The rs699947 is located in the promoter region of the VEGF gene on the chromosome 6p21.3. The presence of the A allele of rs699947 is associated with an increased VEGF expression.[40] In the current study, the frequency of the A allele of the VEGF rs699947 was lower than that of the C allele among all our patients with CAD. However, the distribution of the A allele among the patients with good collaterals was significantly higher than that among those with poor collaterals (P=0.014). Several studies have reported allele and genotype distributions similar to the findings in our study.[41]-[44] We also found evidence indicating a possible association between the AA genotype of rs699947 and collateral formation (OR: 2.67, 95%CI: 1.13–6.29, P=0.025) and in the additive model for the effect of the A allele (OR: 1.96, 95%CI: 1.05–3.65, P=0.033). Although after we made adjustments for potential confounders (sex, age, the number of diseased vessels, cigarette smoking, and diabetes mellitus), the P value was at the margin of statistical significance (OR: 1.71, 95% CI: 0.87–3.39, P=0.122); our findings represent sufficient evidence to suggest the effect of the rs699947 polymorphism on adaptive collateralization in patients who have CAD. This finding is consistent with several reports showing that the A allele is a positive independent predictor of angiogenesis.[42]-[45] Well-developed collaterals may help protect the myocardium during a hypoxic situation. Thus, individual differences in collateral development may be considered a reliable indicator of cardiac vulnerability.

Our findings suggest that variations in the VEGF gene might partly account for differences in collateral development. There are several factors other than the growth factors that may affect collateral formation. In the current study, there was a strong association between the number of diseased vessels and coronary collateral development (P=0.001). Our results are consistent with the findings of previous studies, which have identified the number of diseased coronary vessels as the promoting factor of collateral formation.[6], [10], [46]-[48]

Conclusion

In conclusion, we showed that the VEGF plasma concentrations did not correlate with collateral development in CAD patients. We demonstrated that the VEGF rs699947 polymorphism might influence collateral formation in CAD patients and contribute to the differences between individuals’ susceptibilities to ischemia.

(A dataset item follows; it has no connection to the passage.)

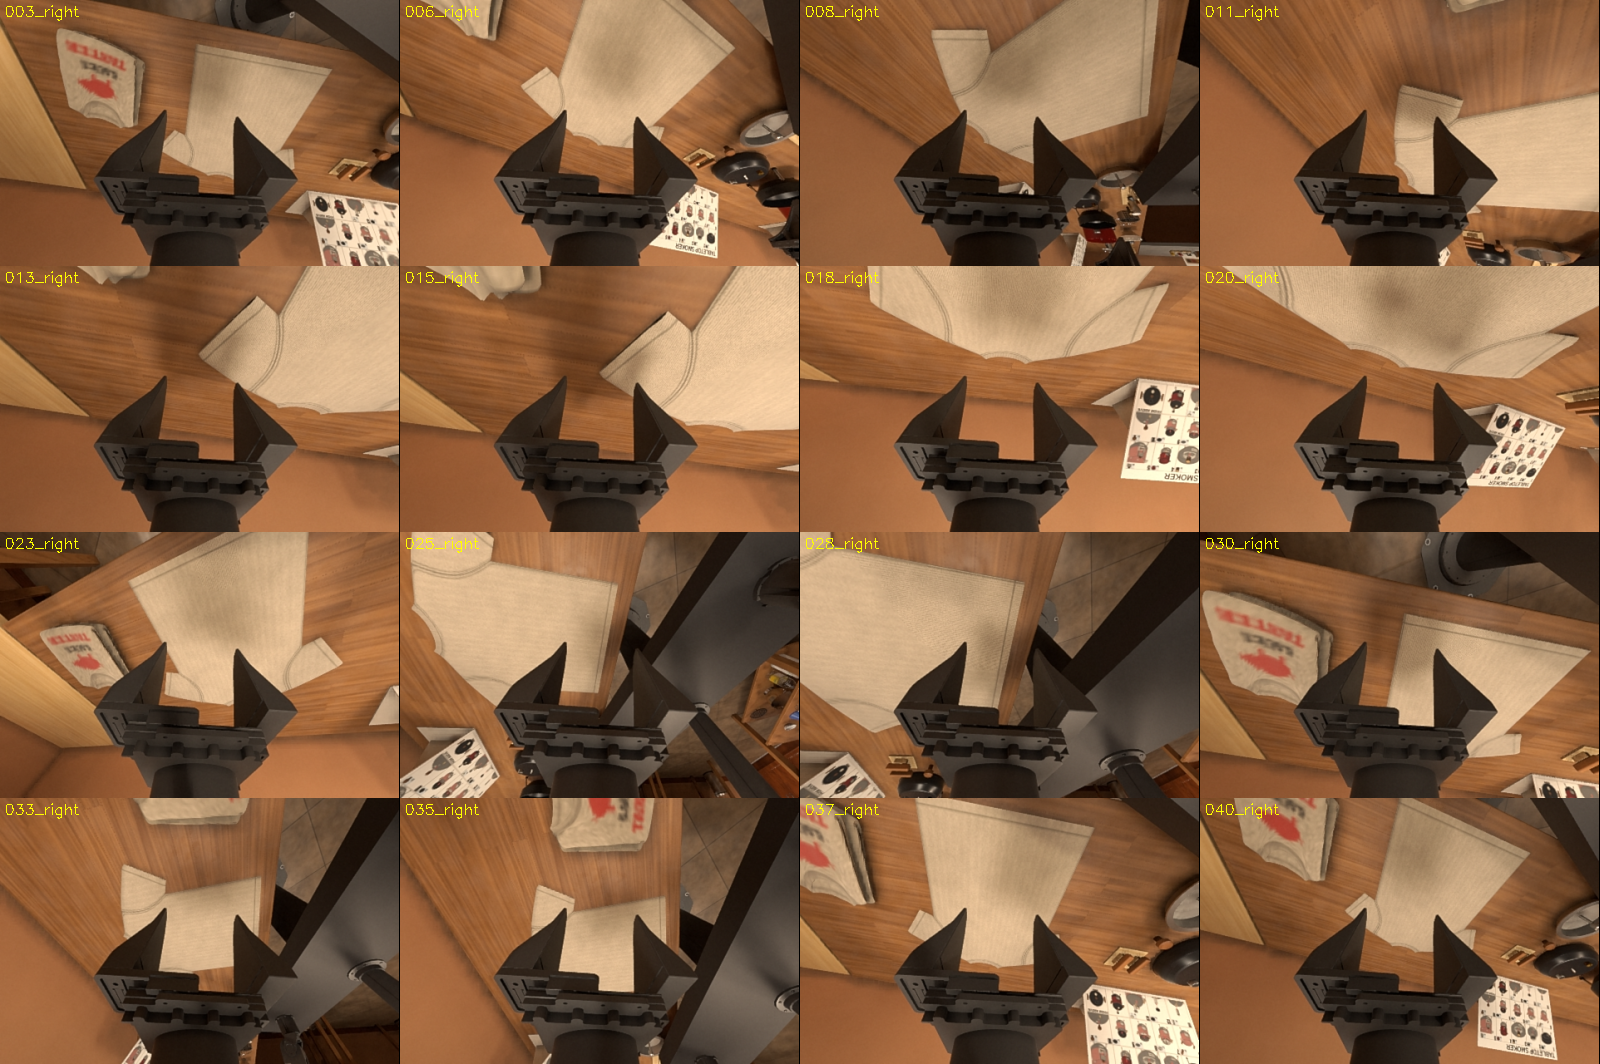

The current study has several limitations. First, the sample size was small and the patients were enrolled from a single center. However, it is important to perform larger multicenter studies with a larger statistical power to better elucidate the role of this polymorphism in patients suffering from CAD. Second, other VEGF polymorphisms may affect the VEGF concentration and function. Thus, further investigations on functional VEGF polymorphisms and haplotypes are required to confirm these findings. Finally, with regard to the presence of considerable challenges in the assessment of collateral vessels using angiography, the use of more accurate techniques such as micro-CT analysis, magnetic resonance angiography, and 3D reconstruction of tomographic images is suggested for future studies.